Where to begin? First, my apologies for the long delay in updates. As has been the case lately, work eats up a lot of time, and by the end of the day chemo has me exhausted. So at night instead of being social I’m either sleeping or watching Glee (or Nurse Jackie, or United States of Tara, or……. too much tv).

So what’s happened in recent weeks?

I had been on my standard chemo cycle, and completed round #7 earlier this month. Unfortunately, that same week I received an annoying reminder of my jaw radiation that I had over 12 years ago for osteosarcoma. As some of you may know, the radiation not only destroyed my skin and gums, but also the roots of the three teeth that were in its path. And in the years since then I’ve lost two molars, and each time they pulled the tooth there was very little left of the roots. Well, I was having some pain in the third tooth (the second bicuspid for all of you dental nerds). I went to an oral surgeon for an x-ray and there were hardly any signs of roots for the thing. Obviously I needed surgery, but when he went to pull the tooth, pliers in hand (and around my tooth), it took the slightest pull the yank the thing out. There was nothing holding it in. Still, I had to deal with the annoyances of the surgery, plus extra antibiotics and gargley mouth washes since I’m already on chemo and really shouldn’t be having surgery of any kind.

The recovery was basically fine, but this little interruption did cause a bit of delay in the chemo cycle. Given the risks, my doctors decided it best to hold on two Avastin cycles. As a reminder, Avastin’s job is to cut blood supply to the tumor. Obviously cutting blood supply to a healing wound would not be good! So I should be going in tomorrow morning for Avastin, but instead will just be getting blood work to get me set for chemo round #8 next week.

In the meantime, life has been zipping by. The weekend after the tooth excitement was Mother’s Day weekend. Mom and I flew out to be with Jill & Ben (and Ruby). It was a short getaway for me — only three days — but still nice to be out there. Mom was able to spend a few extra days. We got to spend some time out in the beautiful weather, including a round of frisbee golf in Golden Gate Park. I hate to brag, but I seriously kicked ass. I had the highest score! When I threw a frisbee right at mom’s back… fifty feet away, to my left (not even in front of me)… I knew it was going to be bad. Seriously, I am horrible. But we had plenty of laughs!

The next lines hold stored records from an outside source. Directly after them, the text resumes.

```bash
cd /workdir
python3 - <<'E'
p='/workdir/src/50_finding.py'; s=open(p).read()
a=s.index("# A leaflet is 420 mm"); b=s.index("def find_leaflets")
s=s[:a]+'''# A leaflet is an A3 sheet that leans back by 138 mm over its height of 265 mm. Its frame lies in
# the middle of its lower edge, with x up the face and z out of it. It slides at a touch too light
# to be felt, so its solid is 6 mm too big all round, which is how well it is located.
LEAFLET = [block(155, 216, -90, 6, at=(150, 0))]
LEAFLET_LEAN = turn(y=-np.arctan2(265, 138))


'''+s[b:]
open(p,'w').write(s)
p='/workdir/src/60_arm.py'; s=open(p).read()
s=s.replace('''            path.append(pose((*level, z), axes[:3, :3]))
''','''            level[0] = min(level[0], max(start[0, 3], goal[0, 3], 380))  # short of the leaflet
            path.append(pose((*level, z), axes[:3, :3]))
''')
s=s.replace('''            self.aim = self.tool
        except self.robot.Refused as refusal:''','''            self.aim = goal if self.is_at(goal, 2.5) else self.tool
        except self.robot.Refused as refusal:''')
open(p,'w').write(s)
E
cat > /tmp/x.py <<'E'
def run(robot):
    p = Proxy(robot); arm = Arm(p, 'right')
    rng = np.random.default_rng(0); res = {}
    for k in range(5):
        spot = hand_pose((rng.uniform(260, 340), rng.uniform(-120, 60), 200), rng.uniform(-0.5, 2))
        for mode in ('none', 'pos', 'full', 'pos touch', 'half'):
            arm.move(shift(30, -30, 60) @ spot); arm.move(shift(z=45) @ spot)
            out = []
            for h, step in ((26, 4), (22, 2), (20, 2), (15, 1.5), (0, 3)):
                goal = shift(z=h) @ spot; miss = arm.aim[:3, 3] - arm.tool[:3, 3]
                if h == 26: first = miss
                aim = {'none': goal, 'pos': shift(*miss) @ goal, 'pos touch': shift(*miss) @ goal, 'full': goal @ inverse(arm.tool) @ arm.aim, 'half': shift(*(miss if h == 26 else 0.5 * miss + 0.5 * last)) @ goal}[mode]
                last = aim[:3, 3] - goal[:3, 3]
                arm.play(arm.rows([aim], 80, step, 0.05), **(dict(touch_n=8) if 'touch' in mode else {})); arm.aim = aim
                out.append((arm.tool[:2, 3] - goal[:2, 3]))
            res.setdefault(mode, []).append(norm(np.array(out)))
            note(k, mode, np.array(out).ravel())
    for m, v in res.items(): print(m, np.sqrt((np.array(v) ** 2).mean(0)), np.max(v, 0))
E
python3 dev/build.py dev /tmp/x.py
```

I flew back on Monday for a couple days of work and then was off to Houston that Wednesday. This was one of the shortest visits in time spent actually in tests. It was pretty much just blood and an MRI, followed by visits with Dr. Wolff and two student doctors (one of them actually Dr. Wolff’s daughter!). All tests turned out well. The MRI showed no changes since the last one in March — a good sign. With the tests going so quickly I was able to spend a bit of time relaxing — dinner with my friend Mark, a screening of How to Train Your Dragon (which I recommend), checking out some new restaurants, and of course, ice cream at Amy’s. I’ll be going for a much more extensive series of tests in July.

And now already a week has passed since I got back! This week was back to the busy world at work. But I was able to also spend some time finalizing an upcoming vacation with Jill & Ben. We’re going to spend about 10 days in Paris next month! I cannot wait for the getaway. With few small exceptions, it seems the only time I’m away is for medical reasons, which is NOT vacation! So we are counting down the days!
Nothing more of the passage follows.